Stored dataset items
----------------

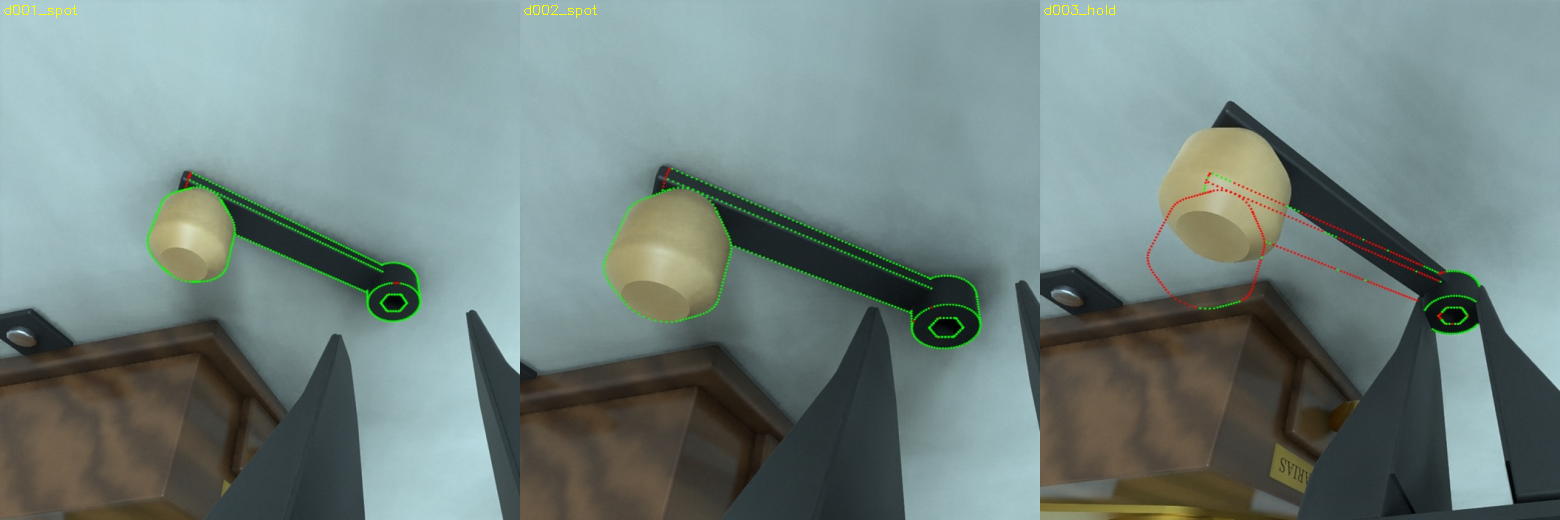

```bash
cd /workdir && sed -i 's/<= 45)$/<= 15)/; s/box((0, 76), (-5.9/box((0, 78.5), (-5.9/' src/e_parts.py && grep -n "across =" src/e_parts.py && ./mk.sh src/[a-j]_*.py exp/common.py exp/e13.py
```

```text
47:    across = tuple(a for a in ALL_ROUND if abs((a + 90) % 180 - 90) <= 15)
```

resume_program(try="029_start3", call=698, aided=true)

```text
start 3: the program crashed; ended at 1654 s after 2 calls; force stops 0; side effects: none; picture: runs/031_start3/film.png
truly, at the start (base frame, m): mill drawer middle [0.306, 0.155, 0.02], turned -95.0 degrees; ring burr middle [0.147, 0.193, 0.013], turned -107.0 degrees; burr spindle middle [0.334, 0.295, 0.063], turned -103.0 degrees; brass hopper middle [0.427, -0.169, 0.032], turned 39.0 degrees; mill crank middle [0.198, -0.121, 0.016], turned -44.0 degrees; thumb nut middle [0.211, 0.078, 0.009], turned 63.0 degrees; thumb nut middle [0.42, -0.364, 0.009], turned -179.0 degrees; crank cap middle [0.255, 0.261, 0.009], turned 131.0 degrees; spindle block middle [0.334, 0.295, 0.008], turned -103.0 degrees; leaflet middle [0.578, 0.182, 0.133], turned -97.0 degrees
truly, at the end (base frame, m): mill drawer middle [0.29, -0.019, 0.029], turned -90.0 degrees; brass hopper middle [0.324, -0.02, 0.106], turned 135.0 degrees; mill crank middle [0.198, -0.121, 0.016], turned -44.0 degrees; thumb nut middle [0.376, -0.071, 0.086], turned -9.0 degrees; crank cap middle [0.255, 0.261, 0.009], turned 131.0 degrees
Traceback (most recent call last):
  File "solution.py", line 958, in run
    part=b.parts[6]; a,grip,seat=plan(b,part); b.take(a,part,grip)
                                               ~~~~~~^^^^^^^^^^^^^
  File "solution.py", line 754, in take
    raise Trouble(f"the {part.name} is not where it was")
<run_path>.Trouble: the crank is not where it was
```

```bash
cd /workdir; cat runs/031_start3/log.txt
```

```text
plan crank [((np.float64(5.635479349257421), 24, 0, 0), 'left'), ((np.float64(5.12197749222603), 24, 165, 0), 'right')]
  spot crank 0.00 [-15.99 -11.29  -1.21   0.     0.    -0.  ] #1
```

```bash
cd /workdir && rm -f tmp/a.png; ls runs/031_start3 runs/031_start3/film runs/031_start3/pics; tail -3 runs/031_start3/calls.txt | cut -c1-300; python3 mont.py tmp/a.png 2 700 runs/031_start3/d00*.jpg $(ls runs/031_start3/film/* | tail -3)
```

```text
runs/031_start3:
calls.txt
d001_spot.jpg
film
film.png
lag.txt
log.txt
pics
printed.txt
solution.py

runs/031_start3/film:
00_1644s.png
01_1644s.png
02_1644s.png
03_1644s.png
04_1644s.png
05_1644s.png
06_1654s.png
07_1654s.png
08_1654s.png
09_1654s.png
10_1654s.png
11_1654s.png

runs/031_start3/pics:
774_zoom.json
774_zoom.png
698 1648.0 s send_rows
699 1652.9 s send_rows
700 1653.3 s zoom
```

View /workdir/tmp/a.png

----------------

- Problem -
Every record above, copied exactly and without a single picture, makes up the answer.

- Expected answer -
```bash
cd /workdir && sed -i 's/<= 45)$/<= 15)/; s/box((0, 76), (-5.9/box((0, 78.5), (-5.9/' src/e_parts.py && grep -n "across =" src/e_parts.py && ./mk.sh src/[a-j]_*.py exp/common.py exp/e13.py
```

```text
47:    across = tuple(a for a in ALL_ROUND if abs((a + 90) % 180 - 90) <= 15)
```

resume_program(try="029_start3", call=698, aided=true)

```text
start 3: the program crashed; ended at 1654 s after 2 calls; force stops 0; side effects: none; picture: runs/031_start3/film.png
truly, at the start (base frame, m): mill drawer middle [0.306, 0.155, 0.02], turned -95.0 degrees; ring burr middle [0.147, 0.193, 0.013], turned -107.0 degrees; burr spindle middle [0.334, 0.295, 0.063], turned -103.0 degrees; brass hopper middle [0.427, -0.169, 0.032], turned 39.0 degrees; mill crank middle [0.198, -0.121, 0.016], turned -44.0 degrees; thumb nut middle [0.211, 0.078, 0.009], turned 63.0 degrees; thumb nut middle [0.42, -0.364, 0.009], turned -179.0 degrees; crank cap middle [0.255, 0.261, 0.009], turned 131.0 degrees; spindle block middle [0.334, 0.295, 0.008], turned -103.0 degrees; leaflet middle [0.578, 0.182, 0.133], turned -97.0 degrees
truly, at the end (base frame, m): mill drawer middle [0.29, -0.019, 0.029], turned -90.0 degrees; brass hopper middle [0.324, -0.02, 0.106], turned 135.0 degrees; mill crank middle [0.198, -0.121, 0.016], turned -44.0 degrees; thumb nut middle [0.376, -0.071, 0.086], turned -9.0 degrees; crank cap middle [0.255, 0.261, 0.009], turned 131.0 degrees
Traceback (most recent call last):
  File "solution.py", line 958, in run
    part=b.parts[6]; a,grip,seat=plan(b,part); b.take(a,part,grip)
                                               ~~~~~~^^^^^^^^^^^^^
  File "solution.py", line 754, in take
    raise Trouble(f"the {part.name} is not where it was")
<run_path>.Trouble: the crank is not where it was
```

```bash
cd /workdir; cat runs/031_start3/log.txt
```

```text
plan crank [((np.float64(5.635479349257421), 24, 0, 0), 'left'), ((np.float64(5.12197749222603), 24, 165, 0), 'right')]
  spot crank 0.00 [-15.99 -11.29  -1.21   0.     0.    -0.  ] #1
```

```bash
cd /workdir && rm -f tmp/a.png; ls runs/031_start3 runs/031_start3/film runs/031_start3/pics; tail -3 runs/031_start3/calls.txt | cut -c1-300; python3 mont.py tmp/a.png 2 700 runs/031_start3/d00*.jpg $(ls runs/031_start3/film/* | tail -3)
```

```text
runs/031_start3:
calls.txt
d001_spot.jpg
film
film.png
lag.txt
log.txt
pics
printed.txt
solution.py

runs/031_start3/film:
00_1644s.png
01_1644s.png
02_1644s.png
03_1644s.png
04_1644s.png
05_1644s.png
06_1654s.png
07_1654s.png
08_1654s.png
09_1654s.png
10_1654s.png
11_1654s.png

runs/031_start3/pics:
774_zoom.json
774_zoom.png
698 1648.0 s send_rows
699 1652.9 s send_rows
700 1653.3 s zoom
```

View /workdir/tmp/a.png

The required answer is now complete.